Home  »  Tips & Guide   »  
Tips & Guide

Suka Unggah Foto Tiket Pesawat ke Media Sosial? Waspada, Peretas Bisa Akses Data Pribadi Anda

[Foto: seriouslytravel.com]
Banyak cara yang dilakukan orang untuk mengekspresikan kebahagiaan ketika berpelesiran. Salah satunya adalah memotret dan mengunggah tiket pesawat ke media sosial. Namun, tahukah Anda bahwa tindakan ini ternyata mengandung banyak bahaya?

Peneliti dari perusahaan keamanan Cyber Security Research Lab, Karstein Nohl dan Nemanja Nikodejevic mengungkapkan bahaya yang bisa terjadi jika mengunggah foto tiket pesawat ke media sosial. Menurut penemuan mereka, penyebabnya adalah adanya celah keamanan dalam sistem yang digunakan untuk menangani booking penerbangan.

Seperti diketahui, setiap tiket memiliki kode booking yang tercetak dan tercatat dalam Global Distributed Systems (GDS). GDS adalah istilah untuk menyebut sistem yang mengelola booking penerbangan di seluruh dunia. Jenis sistem GDS bermacam-macam, tetapi 90 persen penerbangan di dunia memakai sistem milik Amadeus, Sabre, dan Travelport.

Menurut Nohl dan Nikodejevic, semua GDS dibuat dari sistem lama yang banyak dipakai pada era 70-an dan 80-an. Tidak ada perubahan apapun dalam sistem lama tersebut, melainkan hanya disatukan dalam infrastruktur web modern dan memakai otentifikasi yang sama tuanya.

Setiap kali penumpang memesan sebuah tiket, maka GDS akan menandainya dengan kode enam digit. Kode tersebut juga dipakai sebagai kode booking, yang biasanya tercetak di tiket dan kertas penanda barang bawaan.

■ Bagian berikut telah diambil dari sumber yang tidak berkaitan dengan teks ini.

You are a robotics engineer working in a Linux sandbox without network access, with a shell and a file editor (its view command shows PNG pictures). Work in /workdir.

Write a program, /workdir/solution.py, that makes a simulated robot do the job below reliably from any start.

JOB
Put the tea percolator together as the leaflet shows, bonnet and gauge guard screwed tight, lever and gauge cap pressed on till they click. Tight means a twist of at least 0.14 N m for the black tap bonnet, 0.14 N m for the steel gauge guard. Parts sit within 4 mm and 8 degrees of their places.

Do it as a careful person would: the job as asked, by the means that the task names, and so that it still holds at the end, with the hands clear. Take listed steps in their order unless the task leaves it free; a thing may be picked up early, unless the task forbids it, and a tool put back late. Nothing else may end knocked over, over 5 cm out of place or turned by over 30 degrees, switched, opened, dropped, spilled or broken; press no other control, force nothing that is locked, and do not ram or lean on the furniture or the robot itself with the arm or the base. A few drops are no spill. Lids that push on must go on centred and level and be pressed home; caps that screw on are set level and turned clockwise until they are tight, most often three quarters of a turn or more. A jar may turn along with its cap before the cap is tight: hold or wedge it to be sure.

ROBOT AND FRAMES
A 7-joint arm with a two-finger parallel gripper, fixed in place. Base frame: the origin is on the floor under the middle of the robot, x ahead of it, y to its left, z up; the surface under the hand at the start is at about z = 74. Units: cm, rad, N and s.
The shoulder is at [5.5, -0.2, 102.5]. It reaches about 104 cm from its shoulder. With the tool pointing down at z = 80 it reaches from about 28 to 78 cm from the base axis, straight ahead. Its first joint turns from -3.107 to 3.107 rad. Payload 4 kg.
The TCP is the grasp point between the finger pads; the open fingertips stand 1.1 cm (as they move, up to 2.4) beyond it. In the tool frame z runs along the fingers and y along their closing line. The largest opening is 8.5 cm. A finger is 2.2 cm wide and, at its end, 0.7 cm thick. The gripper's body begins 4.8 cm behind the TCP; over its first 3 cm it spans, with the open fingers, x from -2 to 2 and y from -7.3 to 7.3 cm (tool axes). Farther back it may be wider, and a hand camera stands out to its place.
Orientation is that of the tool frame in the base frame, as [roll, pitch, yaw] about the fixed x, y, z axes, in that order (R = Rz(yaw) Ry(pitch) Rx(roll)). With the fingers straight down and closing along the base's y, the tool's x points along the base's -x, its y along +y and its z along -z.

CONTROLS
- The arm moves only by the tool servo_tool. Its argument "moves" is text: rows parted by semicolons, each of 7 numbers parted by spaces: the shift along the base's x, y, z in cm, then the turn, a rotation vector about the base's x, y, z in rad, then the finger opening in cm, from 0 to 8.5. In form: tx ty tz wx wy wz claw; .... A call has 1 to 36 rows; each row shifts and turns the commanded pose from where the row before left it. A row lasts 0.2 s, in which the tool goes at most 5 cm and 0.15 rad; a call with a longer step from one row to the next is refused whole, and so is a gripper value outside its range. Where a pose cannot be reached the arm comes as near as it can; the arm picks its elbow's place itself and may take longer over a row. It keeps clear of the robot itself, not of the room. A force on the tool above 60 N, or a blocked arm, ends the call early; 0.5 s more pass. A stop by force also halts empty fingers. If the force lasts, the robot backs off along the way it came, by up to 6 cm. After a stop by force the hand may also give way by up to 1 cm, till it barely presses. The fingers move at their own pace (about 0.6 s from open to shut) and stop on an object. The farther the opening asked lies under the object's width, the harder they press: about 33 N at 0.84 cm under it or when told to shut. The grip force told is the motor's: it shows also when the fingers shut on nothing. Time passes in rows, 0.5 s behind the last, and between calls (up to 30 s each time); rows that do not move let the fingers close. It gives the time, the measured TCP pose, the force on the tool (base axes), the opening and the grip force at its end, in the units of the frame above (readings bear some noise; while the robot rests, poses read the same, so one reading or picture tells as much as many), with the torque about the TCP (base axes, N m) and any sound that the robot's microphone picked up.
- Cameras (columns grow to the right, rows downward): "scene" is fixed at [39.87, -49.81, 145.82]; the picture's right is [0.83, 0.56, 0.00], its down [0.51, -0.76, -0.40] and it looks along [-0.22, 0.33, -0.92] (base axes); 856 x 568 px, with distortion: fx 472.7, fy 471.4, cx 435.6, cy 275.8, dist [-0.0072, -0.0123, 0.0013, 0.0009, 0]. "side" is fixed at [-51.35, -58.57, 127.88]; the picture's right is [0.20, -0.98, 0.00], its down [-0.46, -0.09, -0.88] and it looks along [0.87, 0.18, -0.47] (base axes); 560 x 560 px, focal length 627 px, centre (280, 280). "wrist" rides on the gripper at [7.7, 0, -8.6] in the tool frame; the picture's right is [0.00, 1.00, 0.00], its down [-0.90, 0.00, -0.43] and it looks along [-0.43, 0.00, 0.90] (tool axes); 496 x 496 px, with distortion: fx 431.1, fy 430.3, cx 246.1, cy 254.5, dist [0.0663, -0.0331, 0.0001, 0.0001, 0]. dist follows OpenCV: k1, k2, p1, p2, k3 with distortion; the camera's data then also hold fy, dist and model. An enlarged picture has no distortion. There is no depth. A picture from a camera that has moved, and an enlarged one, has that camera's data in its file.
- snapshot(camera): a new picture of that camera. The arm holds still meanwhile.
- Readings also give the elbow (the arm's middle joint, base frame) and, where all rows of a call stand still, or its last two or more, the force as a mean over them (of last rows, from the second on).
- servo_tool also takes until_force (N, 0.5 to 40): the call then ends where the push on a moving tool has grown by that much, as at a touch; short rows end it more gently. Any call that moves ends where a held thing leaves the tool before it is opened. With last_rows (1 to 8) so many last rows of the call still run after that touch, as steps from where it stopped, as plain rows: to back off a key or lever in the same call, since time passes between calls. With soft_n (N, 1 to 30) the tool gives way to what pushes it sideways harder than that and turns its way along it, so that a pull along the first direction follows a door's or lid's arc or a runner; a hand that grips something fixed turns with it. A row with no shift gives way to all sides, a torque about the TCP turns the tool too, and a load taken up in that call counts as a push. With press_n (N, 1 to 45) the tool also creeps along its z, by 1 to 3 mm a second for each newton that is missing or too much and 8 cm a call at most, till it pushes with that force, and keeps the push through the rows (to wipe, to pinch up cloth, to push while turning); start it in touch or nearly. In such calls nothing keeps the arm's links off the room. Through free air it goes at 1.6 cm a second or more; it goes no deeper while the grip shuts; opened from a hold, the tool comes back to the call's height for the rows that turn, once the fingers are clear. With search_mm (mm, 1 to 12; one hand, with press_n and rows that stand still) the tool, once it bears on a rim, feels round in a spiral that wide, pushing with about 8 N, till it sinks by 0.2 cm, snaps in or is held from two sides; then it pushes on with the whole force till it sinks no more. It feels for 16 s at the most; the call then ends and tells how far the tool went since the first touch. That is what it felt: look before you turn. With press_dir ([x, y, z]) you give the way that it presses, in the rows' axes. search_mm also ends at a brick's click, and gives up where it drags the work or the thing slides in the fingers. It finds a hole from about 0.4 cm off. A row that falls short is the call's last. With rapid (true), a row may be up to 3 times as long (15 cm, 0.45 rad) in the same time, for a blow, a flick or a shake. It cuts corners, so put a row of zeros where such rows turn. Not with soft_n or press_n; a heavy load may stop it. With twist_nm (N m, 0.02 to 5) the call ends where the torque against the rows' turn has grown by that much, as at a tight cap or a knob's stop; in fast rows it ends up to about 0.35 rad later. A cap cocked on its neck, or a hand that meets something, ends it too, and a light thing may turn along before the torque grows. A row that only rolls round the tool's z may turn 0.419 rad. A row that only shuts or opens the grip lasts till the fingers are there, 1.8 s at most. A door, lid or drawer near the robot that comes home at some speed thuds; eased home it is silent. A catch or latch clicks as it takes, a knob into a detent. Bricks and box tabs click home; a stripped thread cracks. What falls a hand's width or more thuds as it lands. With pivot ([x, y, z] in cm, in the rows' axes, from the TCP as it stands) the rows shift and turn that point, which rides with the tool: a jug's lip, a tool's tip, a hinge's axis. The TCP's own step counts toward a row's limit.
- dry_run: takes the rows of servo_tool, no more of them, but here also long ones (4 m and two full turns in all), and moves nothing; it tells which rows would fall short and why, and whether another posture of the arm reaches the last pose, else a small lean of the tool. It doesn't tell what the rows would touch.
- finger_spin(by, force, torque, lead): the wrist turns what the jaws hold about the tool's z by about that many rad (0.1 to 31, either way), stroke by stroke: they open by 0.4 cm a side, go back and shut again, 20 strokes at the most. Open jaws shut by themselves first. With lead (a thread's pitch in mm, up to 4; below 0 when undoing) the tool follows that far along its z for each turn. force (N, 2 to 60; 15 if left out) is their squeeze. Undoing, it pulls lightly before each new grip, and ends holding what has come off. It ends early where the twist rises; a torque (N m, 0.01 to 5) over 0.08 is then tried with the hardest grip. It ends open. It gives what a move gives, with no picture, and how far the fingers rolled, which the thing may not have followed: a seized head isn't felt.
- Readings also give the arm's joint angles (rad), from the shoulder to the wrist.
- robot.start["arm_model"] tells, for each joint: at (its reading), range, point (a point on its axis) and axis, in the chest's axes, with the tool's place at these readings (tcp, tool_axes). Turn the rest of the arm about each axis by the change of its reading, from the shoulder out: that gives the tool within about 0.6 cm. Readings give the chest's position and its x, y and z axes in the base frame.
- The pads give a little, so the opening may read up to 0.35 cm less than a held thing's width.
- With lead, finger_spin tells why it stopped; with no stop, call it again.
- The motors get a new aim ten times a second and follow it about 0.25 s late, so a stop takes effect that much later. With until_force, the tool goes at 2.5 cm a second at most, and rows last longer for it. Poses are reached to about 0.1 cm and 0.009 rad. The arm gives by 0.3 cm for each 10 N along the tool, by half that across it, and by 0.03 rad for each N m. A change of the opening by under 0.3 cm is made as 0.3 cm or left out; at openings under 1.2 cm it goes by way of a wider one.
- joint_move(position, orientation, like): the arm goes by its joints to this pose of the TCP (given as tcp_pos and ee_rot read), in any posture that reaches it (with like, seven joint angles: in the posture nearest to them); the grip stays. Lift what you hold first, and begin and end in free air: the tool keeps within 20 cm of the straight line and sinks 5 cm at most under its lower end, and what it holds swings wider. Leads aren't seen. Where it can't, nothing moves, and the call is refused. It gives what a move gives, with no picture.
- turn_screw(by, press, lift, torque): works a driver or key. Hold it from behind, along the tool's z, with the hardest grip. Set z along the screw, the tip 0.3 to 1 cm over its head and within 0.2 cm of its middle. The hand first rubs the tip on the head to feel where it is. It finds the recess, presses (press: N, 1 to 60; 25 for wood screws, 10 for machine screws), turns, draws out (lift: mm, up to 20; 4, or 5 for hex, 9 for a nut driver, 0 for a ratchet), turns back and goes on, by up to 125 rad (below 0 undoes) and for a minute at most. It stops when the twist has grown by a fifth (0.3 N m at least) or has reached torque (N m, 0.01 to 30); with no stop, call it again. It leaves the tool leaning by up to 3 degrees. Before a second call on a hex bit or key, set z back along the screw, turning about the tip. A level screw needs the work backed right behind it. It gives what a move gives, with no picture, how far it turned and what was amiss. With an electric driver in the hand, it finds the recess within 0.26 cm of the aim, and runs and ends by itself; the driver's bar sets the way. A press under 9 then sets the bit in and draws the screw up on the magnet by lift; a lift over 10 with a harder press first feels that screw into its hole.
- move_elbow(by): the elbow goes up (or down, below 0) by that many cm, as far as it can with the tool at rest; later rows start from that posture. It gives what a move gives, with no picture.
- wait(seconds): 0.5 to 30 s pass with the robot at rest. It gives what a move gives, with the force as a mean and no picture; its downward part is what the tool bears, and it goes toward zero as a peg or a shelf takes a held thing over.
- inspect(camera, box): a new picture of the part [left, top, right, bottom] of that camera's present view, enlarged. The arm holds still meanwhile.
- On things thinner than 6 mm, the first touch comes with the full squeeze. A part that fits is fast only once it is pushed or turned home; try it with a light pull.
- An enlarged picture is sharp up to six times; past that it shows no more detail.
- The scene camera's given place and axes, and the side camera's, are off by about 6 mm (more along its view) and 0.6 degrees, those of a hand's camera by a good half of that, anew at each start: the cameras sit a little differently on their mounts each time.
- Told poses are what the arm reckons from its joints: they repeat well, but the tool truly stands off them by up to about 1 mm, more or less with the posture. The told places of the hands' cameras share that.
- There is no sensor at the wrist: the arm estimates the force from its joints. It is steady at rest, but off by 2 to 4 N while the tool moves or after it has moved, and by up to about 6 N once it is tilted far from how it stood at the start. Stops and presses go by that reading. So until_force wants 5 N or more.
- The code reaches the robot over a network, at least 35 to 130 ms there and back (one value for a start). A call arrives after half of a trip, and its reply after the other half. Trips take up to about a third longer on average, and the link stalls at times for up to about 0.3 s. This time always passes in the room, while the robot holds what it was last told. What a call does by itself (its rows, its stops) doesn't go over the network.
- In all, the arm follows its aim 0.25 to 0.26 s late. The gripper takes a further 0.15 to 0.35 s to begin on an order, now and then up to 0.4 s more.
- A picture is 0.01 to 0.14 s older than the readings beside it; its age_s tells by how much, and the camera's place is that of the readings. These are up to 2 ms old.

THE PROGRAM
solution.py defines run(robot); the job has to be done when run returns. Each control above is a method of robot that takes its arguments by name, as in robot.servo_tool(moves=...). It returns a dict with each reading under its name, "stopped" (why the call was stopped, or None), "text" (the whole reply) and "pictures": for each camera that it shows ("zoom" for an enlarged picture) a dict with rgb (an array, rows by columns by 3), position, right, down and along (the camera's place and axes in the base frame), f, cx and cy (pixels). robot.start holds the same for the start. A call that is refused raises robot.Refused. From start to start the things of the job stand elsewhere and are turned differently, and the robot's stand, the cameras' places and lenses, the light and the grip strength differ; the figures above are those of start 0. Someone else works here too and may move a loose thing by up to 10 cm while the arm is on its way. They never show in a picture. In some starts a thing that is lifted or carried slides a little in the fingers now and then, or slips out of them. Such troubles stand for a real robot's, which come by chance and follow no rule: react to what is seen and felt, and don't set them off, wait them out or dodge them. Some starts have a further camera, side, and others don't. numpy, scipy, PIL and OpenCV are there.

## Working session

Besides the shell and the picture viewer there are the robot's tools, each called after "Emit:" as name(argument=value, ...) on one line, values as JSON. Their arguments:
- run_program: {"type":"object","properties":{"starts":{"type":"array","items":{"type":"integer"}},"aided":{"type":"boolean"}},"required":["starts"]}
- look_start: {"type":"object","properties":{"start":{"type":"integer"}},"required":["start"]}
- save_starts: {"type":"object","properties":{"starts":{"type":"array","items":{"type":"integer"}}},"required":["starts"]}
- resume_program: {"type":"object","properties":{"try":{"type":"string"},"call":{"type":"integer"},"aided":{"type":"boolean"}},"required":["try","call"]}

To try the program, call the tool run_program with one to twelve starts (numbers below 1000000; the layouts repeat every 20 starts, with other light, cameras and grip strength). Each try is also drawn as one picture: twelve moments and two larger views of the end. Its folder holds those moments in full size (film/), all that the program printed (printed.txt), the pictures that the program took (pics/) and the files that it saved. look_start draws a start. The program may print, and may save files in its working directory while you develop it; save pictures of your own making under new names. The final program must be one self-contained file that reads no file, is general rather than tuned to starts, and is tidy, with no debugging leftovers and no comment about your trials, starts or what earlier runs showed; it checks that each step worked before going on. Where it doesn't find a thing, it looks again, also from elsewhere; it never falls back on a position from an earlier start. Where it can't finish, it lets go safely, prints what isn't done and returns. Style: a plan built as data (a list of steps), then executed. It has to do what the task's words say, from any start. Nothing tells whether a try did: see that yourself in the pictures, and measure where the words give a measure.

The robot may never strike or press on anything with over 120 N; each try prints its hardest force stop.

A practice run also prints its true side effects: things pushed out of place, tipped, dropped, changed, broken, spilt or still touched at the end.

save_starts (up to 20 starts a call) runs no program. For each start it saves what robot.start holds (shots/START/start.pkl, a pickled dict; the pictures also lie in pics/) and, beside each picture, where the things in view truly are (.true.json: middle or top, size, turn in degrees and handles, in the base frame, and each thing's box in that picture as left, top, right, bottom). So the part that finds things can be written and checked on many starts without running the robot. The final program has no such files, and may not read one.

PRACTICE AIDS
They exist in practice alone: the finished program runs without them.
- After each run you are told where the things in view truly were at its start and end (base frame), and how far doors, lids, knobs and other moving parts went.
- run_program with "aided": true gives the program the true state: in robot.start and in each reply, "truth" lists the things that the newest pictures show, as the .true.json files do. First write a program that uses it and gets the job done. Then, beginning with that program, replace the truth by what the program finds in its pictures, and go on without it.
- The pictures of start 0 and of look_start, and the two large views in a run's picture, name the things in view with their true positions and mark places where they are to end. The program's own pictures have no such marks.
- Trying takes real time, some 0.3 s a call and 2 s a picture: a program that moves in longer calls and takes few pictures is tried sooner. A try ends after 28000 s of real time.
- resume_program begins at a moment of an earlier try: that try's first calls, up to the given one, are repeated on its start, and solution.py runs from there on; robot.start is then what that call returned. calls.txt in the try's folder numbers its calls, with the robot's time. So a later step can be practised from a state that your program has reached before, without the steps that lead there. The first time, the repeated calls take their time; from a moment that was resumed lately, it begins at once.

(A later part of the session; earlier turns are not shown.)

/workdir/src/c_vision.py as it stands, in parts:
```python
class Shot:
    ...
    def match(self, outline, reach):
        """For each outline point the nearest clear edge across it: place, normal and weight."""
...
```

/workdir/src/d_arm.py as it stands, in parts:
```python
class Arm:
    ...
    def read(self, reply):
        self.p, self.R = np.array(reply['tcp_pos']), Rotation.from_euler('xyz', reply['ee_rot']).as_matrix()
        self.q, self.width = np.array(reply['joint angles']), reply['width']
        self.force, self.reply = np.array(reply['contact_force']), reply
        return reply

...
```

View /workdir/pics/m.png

Di sinilah letak masalahnya. Kode enam digit tersebut juga berguna untuk mengakses informasi pribadi pemiliknya. Peretas cukup mencatat kode tersebut, lalu dengan cara tertentu akan bisa memakainya untuk menemukan data pribadi penumpang yang tersimpan di GDS, seperti nomor kartu kredit, telepon, alamat, dan nama lengkap.

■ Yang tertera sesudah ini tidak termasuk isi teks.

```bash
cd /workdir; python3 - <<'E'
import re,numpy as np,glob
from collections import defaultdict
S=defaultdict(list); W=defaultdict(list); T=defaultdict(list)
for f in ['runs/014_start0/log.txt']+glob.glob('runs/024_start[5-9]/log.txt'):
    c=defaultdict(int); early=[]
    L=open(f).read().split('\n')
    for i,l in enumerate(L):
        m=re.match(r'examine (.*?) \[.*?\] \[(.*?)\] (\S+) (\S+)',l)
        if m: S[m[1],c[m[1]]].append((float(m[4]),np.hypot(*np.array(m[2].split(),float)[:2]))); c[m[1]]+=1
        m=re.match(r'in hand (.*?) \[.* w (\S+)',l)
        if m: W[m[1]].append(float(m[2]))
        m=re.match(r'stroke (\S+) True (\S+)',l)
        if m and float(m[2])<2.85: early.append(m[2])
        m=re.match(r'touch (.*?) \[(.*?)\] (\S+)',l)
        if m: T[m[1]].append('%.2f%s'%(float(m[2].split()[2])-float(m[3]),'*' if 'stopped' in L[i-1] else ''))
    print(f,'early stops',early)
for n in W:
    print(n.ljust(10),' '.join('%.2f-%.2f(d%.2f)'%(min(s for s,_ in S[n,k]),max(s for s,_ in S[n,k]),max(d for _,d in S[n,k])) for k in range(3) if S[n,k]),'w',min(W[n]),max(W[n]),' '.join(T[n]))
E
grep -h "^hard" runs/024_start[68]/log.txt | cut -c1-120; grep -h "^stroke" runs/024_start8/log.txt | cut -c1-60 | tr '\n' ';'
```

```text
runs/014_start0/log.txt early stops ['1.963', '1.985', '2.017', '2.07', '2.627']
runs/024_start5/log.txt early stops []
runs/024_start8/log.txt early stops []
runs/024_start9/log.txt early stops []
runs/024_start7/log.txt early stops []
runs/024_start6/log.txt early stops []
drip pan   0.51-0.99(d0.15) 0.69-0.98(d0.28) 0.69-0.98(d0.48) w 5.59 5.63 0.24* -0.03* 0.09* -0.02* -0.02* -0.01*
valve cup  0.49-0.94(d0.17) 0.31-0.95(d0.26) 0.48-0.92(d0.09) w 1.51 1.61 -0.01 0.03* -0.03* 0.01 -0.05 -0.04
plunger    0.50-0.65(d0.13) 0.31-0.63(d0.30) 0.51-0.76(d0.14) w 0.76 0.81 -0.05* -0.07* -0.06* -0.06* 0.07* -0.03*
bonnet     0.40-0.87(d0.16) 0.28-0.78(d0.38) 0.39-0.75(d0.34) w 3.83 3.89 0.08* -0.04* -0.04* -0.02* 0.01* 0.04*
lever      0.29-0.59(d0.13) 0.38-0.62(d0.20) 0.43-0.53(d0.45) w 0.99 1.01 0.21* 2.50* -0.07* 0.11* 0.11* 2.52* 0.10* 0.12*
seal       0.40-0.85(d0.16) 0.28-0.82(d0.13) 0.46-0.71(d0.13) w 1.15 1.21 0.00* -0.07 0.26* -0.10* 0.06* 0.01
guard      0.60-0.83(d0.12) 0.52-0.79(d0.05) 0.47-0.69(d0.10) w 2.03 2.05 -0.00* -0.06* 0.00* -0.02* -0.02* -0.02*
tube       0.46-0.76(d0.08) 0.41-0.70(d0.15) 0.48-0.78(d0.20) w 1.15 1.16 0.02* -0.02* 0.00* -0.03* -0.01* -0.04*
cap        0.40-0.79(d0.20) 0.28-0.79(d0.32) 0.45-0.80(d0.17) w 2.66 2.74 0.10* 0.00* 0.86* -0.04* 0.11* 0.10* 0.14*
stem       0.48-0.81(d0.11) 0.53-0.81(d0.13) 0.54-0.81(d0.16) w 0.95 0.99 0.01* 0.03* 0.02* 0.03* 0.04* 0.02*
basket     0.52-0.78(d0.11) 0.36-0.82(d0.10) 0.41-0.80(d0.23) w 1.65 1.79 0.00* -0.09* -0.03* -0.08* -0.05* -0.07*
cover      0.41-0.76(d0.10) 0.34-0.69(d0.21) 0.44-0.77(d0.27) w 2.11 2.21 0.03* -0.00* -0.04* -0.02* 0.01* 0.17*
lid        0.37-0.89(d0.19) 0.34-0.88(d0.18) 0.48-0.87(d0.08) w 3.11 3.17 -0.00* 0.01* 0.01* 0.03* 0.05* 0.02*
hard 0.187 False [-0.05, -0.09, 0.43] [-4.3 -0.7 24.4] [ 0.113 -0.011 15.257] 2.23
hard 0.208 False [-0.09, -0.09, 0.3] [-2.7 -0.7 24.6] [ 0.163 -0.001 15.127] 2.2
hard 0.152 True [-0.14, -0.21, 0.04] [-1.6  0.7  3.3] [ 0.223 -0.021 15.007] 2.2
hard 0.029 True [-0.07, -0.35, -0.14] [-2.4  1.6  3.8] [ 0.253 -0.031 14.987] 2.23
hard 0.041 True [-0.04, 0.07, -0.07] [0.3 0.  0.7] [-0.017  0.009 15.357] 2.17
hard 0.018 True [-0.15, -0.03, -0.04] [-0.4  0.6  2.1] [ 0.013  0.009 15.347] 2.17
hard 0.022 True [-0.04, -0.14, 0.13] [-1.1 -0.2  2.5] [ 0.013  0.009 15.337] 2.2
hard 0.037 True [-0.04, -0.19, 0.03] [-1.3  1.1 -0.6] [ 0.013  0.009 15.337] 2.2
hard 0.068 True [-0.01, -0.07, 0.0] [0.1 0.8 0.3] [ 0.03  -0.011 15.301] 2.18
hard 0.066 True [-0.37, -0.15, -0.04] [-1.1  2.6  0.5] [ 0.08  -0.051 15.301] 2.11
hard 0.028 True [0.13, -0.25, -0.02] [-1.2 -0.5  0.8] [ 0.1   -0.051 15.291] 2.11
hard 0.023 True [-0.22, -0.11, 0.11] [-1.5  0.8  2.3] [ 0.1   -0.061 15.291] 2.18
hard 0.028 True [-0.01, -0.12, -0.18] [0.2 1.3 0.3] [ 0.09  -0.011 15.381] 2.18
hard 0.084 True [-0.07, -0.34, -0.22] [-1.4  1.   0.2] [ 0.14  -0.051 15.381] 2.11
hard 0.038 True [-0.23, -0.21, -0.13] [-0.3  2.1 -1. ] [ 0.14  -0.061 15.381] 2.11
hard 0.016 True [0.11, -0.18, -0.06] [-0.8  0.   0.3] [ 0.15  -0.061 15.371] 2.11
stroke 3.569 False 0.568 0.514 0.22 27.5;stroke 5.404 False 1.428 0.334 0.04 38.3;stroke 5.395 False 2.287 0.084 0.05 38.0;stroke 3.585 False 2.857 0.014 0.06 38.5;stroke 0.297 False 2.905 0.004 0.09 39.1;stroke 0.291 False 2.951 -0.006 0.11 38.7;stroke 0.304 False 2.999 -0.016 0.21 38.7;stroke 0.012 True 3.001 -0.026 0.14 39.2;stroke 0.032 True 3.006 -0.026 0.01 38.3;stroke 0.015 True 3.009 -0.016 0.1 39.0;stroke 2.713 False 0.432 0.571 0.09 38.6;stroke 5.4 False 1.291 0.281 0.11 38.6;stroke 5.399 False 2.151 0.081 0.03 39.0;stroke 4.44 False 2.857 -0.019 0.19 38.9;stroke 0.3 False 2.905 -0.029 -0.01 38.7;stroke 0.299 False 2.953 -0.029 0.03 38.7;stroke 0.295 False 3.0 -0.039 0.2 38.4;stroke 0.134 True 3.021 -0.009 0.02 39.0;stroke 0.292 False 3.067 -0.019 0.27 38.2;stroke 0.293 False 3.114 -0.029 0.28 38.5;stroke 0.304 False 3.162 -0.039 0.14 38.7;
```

Masalah lainnya, kode pemesanan tiket penerbangan biasanya tidak mengandung angka satu atau nol untuk menghindari kebingungan komputer terhadap varian I atau O. Nohl mengatakan, kode penerbangan juga jarang menggunakan huruf besar atau karakter huruf tersendiri.

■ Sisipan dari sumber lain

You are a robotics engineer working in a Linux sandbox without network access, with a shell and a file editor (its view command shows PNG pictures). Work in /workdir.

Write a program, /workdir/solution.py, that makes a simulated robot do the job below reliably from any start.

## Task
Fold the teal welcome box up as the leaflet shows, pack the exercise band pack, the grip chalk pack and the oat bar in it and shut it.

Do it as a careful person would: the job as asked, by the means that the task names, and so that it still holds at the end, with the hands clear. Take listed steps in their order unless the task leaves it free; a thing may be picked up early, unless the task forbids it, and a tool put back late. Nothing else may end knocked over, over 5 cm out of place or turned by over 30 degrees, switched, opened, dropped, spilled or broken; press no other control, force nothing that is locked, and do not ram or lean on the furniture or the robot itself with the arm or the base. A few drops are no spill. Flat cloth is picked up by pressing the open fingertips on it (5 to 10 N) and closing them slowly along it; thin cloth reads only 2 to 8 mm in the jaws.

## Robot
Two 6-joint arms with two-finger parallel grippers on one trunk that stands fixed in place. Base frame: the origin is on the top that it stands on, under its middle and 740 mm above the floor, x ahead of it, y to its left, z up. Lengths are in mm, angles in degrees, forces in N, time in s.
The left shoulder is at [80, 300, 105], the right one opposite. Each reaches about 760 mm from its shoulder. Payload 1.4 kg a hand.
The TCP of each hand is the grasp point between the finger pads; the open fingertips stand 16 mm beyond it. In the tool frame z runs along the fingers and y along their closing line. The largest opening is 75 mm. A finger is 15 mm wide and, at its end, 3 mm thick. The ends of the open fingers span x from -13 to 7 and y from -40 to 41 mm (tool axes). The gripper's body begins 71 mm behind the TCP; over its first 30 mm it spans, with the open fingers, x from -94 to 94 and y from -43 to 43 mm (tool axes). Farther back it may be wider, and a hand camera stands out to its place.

Semua faktor ini, menurut Nohl, akan memudahkan peretas berniat jahat untuk menebak apa saja kode yang bisa diakses dalam sebuah penerbangan di hari yang spesifik. Ujung-ujungnya, tanpa harus mengutak-atik jadwal terbang, seorang peretas setidaknya masih sangat mudah mencari tahu identitas si pemesan tiket.

Lebih parahnya lagi, menurut Nohl dan Nikodejevic, peretas yang memiliki kode booking juga bisa memanfaatkannya untuk meraup keuntungan finansial. Peretas mungkin saja mengambil data terbang seorang pelanggan (frequent flyer) untuk menguntungkan dirinya sendiri. Atau mungkin saja si peretas mengubah jadwal penerbangan tanpa diketahui, atau membatalkan dan menukarnya dengan hal lain.

Mereka mengatakan, biasanya sistem GDS dan situs milik maskapai penerbangan tidak memiliki lapisan keamanan yang kuat. Akses menuju informasi pribadi penumpang bisa dilakukan dengan mudah, tanpa harus menggunakan identitas spesifik. Untuk melakukan pencarian identitas yang tersimpan di dalamnya, sistem tidak membatasi berapa kali orang bisa melakukannya. Sekali masuk, peretas juga bisa mengakses fitur pencarian identitas berulang kali.

Nohl dan Nikodejevice mengatakan bahwa solusi untuk masalah ini cukup sederhana, yaitu perusahaan perlu keamanan cyber yang lebih baik. Contohnya, membuat akses ke riwayat penerbangan hanya bisa diakses alamat IP tertentu, lalu memasang captcha untuk menghalangi pembobolan.

Beberapa maskapai penerbangan mengaku sudah mendengar paparan Nohl, dan bersiap menerapkan sistem keamanan cyber yang lebih baik. Masalahnya, enam kode digit dalam sistem pemesanan tiket internasional sejak awal tidak dirancang sesuai alam pikir internet. Selain itu, sebagian besar maskapai penerbangan juga merasa nyaman dengan mekanisme tiket yang sekarang.

Jadi bisa Anda bayangkan, betapa bahayanya jika suka mengunggah foto tiket pesawat ke media sosial, bukan?